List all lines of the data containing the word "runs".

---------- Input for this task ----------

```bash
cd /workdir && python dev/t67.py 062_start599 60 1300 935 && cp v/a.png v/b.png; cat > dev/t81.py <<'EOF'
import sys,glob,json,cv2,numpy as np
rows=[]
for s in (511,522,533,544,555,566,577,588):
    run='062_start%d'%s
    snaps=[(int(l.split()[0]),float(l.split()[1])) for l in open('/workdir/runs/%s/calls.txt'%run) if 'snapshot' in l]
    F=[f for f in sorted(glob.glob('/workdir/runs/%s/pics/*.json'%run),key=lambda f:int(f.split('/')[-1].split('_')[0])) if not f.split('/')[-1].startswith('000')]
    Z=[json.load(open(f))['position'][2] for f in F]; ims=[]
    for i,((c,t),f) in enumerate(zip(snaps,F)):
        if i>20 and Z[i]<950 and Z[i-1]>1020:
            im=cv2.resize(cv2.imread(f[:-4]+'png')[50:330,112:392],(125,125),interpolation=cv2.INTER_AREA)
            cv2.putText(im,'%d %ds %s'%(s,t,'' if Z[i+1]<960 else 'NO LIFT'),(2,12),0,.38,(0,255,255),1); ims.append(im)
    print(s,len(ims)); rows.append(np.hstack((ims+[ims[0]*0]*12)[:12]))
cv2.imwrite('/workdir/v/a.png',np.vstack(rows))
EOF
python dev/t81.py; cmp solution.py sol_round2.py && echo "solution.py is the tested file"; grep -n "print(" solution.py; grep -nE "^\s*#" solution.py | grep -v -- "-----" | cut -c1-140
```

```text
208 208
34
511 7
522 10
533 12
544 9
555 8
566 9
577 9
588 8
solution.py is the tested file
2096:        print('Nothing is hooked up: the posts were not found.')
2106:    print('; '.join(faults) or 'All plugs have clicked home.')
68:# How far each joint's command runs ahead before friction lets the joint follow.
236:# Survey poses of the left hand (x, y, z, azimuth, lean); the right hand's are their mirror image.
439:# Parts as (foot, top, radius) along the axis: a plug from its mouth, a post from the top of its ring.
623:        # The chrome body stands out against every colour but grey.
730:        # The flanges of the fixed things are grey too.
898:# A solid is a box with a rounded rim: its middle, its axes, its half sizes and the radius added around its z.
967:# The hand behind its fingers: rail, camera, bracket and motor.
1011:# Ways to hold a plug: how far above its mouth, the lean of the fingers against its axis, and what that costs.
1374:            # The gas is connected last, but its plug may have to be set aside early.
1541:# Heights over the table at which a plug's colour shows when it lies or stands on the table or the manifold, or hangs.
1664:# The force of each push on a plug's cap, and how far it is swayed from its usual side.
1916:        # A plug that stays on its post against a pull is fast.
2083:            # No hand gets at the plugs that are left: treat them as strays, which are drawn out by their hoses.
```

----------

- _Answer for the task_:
    snaps=[(int(l.split()[0]),float(l.split()[1])) for l in open('/workdir/runs/%s/calls.txt'%run) if 'snapshot' in l]
    F=[f for f in sorted(glob.glob('/workdir/runs/%s/pics/*.json'%run),key=lambda f:int(f.split('/')[-1].split('_')[0])) if not f.split('/')[-1].startswith('000')]
68:# How far each joint's command runs ahead before friction lets the joint follow.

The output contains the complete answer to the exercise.